Mumbai: The Reserve Bank of India (RBI) said on Monday that several steps taken by the government to contain prices are expected to help curb inflation, but that risks from high oil prices remained.
However, the statement made in the central bank’s report on macroeconomic and monetary developments cannot be interpreted as a hint that RBI will leave its key rates unchanged when it announces its annual monetary policy on Tuesday, as elsewhere in the 119-page report it said that it is important for monetary policy frameworks to allow for the possibility of a tightening even if near-term inflation remains under control.
“You will never know what RBI wants to do in its policy from this report. Historically, this has never given any clue (to the contents of the policy),” said a bond dealer who does not want to be identified.
MONEY MANAGEMENT (Graphic)
A day before the policy, the banking community is vertically divided on the likely measuers that RBI will take in its annual policy even as there is no debate on the stance of the policy. “RBI will be hawkish in its stance but it’s difficult to guess whether it will hike its policy rate or wait for some time before taking the decision,” said the chairman of a large public sector bank, who also does not wish to be named.
In mid-April, to fight inflation, RBI raised banks’ cash reserve ratio (CRR) which defines the amount of cash that commercial banks need to keep with the India central bank.

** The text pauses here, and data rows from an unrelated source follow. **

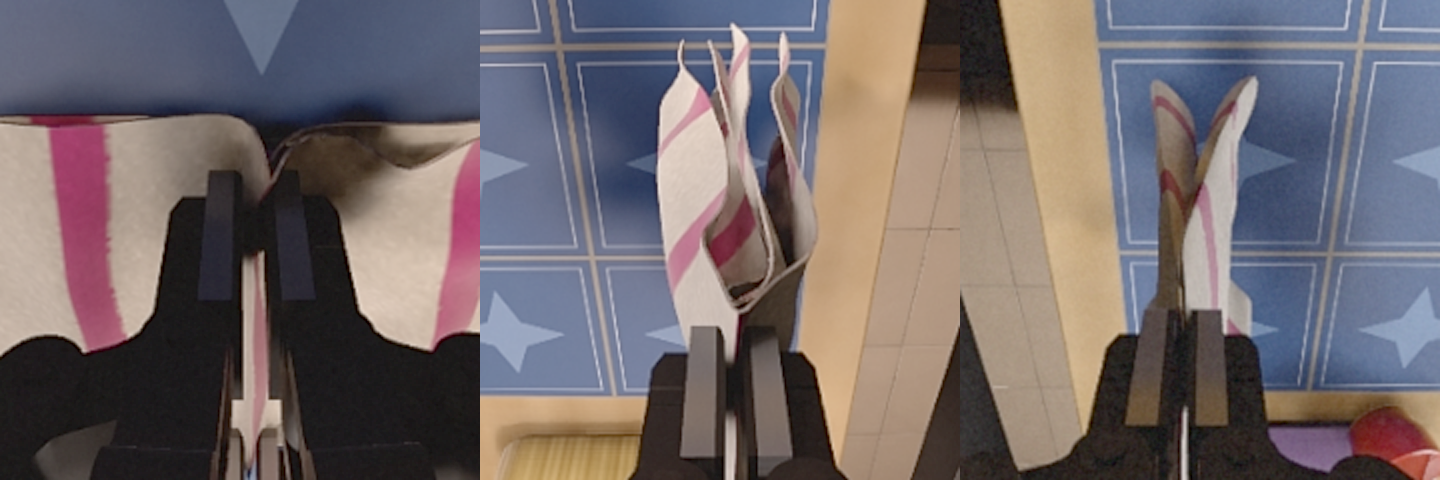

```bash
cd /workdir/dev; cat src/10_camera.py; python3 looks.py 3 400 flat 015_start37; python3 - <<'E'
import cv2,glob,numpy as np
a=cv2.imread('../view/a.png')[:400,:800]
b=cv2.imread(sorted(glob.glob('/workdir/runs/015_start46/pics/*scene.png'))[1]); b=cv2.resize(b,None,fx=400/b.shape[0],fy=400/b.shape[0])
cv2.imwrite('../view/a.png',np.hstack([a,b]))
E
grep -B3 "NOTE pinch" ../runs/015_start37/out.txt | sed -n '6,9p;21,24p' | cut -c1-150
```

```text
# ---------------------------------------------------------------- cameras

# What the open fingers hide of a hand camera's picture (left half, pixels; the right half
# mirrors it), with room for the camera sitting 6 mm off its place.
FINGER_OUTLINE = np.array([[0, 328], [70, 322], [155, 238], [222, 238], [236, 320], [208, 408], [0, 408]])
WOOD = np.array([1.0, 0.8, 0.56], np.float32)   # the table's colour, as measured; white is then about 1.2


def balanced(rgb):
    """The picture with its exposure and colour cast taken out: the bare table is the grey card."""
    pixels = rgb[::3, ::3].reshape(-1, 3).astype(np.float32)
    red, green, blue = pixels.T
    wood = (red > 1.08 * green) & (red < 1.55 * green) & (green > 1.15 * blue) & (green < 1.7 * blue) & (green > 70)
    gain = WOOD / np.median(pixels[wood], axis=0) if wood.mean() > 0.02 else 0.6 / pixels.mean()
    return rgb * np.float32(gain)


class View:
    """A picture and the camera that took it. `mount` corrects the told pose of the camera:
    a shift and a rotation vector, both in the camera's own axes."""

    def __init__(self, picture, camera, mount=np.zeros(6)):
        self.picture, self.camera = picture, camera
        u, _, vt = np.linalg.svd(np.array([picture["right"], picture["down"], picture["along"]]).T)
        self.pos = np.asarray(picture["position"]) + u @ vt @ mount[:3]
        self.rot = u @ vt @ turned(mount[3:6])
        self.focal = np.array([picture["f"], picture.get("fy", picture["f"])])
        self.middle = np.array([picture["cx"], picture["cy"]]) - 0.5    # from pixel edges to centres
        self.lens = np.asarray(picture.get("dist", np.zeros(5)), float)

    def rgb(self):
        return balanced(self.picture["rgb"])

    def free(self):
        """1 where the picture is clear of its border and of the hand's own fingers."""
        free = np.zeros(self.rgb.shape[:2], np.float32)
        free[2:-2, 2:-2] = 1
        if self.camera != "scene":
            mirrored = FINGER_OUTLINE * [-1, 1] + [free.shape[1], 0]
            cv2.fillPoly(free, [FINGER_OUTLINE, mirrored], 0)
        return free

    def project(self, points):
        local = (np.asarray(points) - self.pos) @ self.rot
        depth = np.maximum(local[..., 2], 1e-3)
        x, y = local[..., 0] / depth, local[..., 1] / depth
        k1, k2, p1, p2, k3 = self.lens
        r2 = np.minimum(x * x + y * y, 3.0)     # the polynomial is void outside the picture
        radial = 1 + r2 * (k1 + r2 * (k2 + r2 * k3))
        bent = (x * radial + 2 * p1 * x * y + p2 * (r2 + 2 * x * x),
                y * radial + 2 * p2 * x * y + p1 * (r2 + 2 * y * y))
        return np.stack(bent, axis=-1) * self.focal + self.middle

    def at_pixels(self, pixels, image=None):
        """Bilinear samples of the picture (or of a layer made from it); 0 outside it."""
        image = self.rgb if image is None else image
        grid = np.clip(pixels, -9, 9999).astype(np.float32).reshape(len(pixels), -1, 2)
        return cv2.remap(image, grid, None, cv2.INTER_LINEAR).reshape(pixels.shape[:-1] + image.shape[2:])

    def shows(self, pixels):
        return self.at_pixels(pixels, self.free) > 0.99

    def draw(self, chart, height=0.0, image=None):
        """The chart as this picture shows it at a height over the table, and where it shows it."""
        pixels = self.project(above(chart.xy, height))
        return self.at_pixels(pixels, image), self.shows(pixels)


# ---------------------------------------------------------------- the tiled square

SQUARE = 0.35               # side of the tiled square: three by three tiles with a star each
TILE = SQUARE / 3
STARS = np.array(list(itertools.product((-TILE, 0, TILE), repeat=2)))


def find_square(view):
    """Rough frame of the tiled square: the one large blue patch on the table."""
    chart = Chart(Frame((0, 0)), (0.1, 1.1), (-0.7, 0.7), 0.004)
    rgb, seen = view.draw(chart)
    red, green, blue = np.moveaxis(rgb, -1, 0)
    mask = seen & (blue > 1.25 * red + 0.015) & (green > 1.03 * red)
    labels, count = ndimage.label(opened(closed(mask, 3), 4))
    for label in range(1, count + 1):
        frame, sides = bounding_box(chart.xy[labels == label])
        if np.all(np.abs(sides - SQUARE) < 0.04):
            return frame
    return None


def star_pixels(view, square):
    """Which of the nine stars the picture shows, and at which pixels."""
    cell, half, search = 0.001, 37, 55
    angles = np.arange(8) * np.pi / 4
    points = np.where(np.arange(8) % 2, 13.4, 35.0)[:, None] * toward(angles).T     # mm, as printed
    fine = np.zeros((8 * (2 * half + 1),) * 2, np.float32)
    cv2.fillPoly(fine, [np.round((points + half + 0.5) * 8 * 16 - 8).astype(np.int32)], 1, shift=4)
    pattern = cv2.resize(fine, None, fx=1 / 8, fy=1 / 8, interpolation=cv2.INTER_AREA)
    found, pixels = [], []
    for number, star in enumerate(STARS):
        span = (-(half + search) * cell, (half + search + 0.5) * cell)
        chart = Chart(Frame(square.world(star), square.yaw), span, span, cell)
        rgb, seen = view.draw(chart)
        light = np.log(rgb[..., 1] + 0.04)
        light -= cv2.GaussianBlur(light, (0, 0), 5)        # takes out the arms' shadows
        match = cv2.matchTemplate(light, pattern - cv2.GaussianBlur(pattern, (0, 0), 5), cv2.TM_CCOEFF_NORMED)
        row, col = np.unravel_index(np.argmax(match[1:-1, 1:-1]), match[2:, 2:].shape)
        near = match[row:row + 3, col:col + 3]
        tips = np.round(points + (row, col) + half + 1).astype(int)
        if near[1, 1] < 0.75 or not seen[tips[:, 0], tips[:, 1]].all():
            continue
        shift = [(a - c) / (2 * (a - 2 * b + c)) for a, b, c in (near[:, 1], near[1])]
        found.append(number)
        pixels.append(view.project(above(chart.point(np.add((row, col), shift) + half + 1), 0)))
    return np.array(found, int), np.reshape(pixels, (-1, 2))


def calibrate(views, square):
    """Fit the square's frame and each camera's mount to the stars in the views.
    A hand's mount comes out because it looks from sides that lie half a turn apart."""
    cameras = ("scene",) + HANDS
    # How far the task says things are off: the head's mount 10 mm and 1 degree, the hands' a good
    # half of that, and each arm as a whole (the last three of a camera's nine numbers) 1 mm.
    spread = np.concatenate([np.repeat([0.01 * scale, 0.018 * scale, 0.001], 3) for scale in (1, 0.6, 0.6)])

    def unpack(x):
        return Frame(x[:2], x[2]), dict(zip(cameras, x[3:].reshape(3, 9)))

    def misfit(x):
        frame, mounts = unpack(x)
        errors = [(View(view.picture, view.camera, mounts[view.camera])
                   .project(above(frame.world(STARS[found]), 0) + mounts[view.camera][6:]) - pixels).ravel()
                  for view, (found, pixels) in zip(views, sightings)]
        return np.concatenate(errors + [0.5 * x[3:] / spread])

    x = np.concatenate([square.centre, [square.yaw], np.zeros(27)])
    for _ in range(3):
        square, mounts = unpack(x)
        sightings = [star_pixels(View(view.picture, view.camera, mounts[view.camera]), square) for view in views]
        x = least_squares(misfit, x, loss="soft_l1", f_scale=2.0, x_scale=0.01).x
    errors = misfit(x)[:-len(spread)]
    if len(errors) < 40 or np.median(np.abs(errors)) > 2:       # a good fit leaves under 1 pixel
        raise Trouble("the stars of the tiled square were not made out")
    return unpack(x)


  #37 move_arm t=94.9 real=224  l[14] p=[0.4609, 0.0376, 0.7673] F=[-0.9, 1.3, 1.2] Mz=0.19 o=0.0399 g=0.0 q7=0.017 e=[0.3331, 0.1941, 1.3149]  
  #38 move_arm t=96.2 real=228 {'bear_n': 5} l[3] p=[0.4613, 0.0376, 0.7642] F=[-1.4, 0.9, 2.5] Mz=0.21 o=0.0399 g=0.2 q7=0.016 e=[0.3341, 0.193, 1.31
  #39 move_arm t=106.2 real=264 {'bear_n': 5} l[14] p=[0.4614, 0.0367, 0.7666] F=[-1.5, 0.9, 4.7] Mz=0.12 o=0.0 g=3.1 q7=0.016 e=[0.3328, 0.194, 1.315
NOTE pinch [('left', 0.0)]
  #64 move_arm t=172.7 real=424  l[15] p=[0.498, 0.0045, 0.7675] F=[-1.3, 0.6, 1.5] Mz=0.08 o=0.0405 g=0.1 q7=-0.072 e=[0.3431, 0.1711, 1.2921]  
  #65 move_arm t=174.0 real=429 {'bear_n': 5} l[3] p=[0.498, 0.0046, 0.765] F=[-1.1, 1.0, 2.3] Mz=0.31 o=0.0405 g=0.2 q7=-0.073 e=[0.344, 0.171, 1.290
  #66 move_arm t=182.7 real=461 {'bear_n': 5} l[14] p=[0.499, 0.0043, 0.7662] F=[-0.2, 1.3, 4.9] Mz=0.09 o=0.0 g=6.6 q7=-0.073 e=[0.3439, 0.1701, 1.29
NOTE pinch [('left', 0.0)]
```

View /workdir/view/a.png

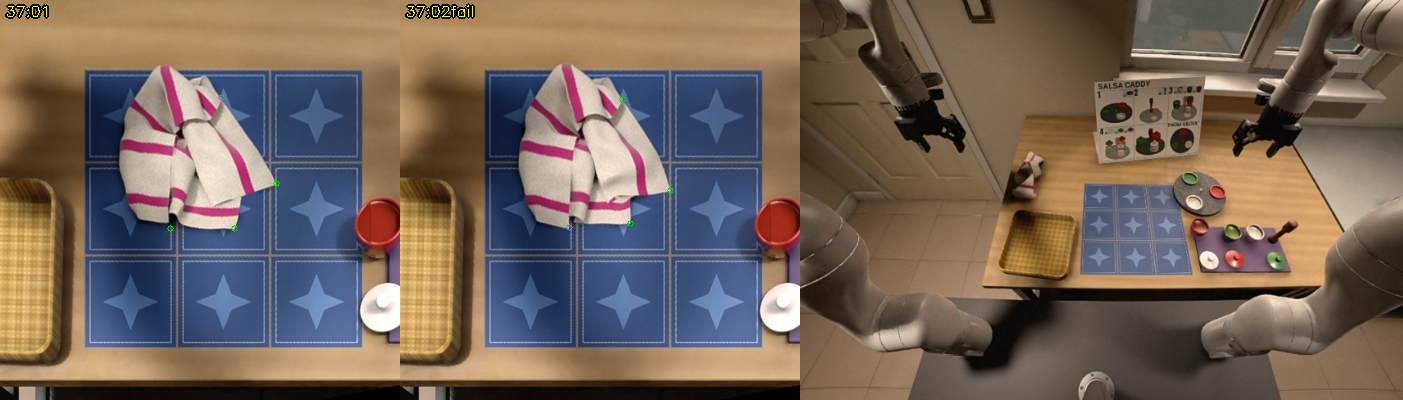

“The supply side pressures on global food prices do not appear to be abating, especially with the year ending global stock of major crops at historical lows,” RBI said in its pre-credit policy report.
According to the report, the government’s fiscal initiatives such as reducing the customs duty on rice, crude and refined oil and prohibition on exports of all edible oils and pulses and other measures would “help in containing inflation and inflationary expectations”.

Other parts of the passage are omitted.